The Libyan National Army is the force of Khalifa Haftar.

According to General Mahjub, the containers were stolen and then abandoned “by a Chadian faction, believing that they were weapons or ammunition.”

Taking advantage of the chaos and porous borders, various Chadian and Sudanese factions established their rear bases in southern neighboring Libya for their trafficking activities.

File: A worker checks radiation levels in a uranium oxide container in Kazakhstan (REUTERS/Vladimir Pirogov)
File: A worker checks the radiation levels in a uranium oxide container in Kazakhstan (REUTERS/Vladimir Pirogov) (Vladimir Pirogov/)

The IAEA warned on Wednesday that some 2.5 tons of natural uranium from a Libyan site was missing, according to a statement sent to AFP.

On Tuesday, inspectors from that UN agency discovered during a visit “that ten containers with about 2.5 tons of natural uranium in the form of uranium concentrate (UOC, also called”yellow cake” either yellow cake) were not present where the authorities had declared”, indicated the general director of the IAEA, Rafael Grossiin a report.

The IAEA declined to provide further details about the missing uranium. However, his admission that the uranium had disappeared at a “previously declared location” narrowed the odds.

One of those places is sabhalocated some 660 kilometers southeast of the Libyan capital, Tripoli, in the lawless Libyan region in the south of the Sahara desert. During the rule of the dictator Moammar Gadhafi, Libya stored thousands of barrels of unrefined uranium there for a uranium conversion plant that was planned and never built, as part of a secret weapons program that lasted for decades.

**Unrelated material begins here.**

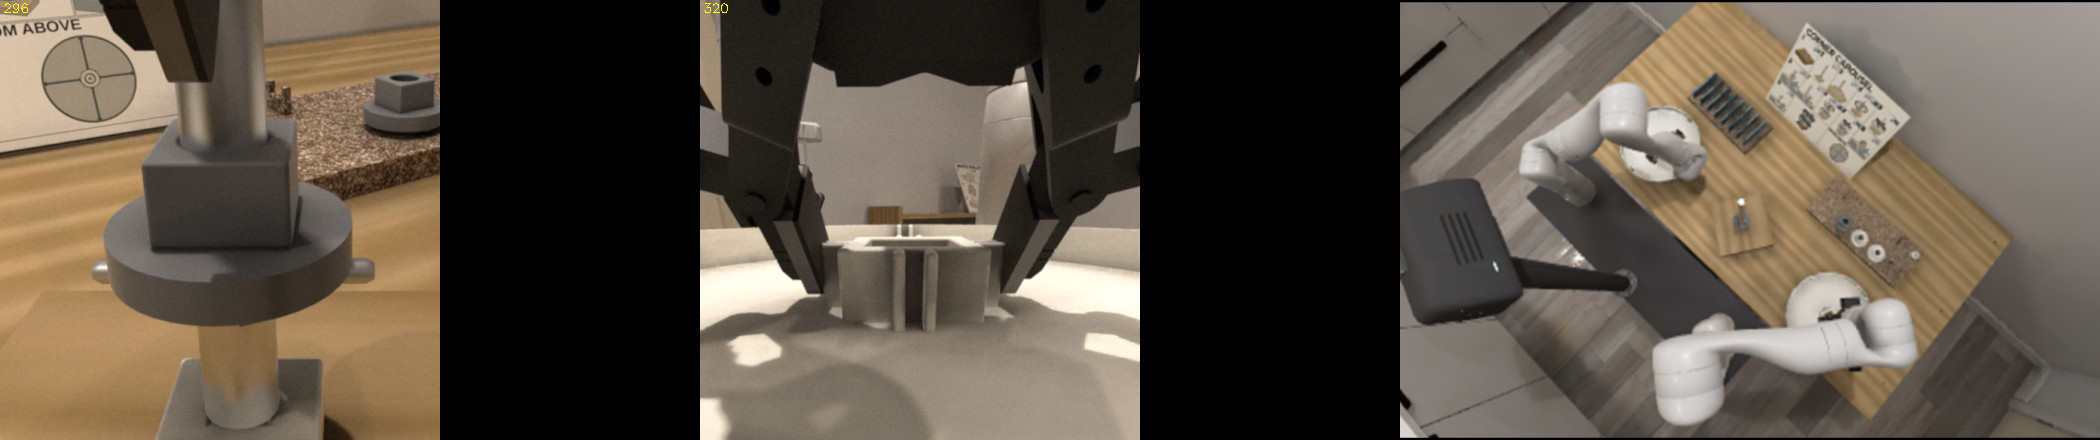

Estimates were for about 1,000 tons of uranium stored during the Gaddafi regime, which declared its fledgling nuclear weapons program to the world in 2003 following the US-led invasion of Iraq.

Although inspectors removed the last stocks of enriched uranium from Libya in 2009, yellowcake uranium was left behind. The United Nations estimated in 2013 that there were some 6,400 barrels of the material in Sabha. US officials feared that Iran might try to buy the uranium from Libya. According to a diplomatic dispatch published by WikiLeaksthe main person in charge of the Gaddafi government’s civilian nuclear program, tried to reassure the United States about that possibility in 2009.

“Stressing that Libya viewed the issue as a trade matter, (the official) noted that prices for yellowcake uranium on the world market had been rising, and that Libya wanted to maximize its profit by timing the sale of its reserves.” , indicated the then ambassador Gene A. Cretz.

But in the 2011 Arab Spring, rebels overthrew Gaddafi and eventually killed him. Sabha became increasingly lawless as the transit of African migrants through Libya grew, some of whom were sold into slavery in the city, according to the United Nations.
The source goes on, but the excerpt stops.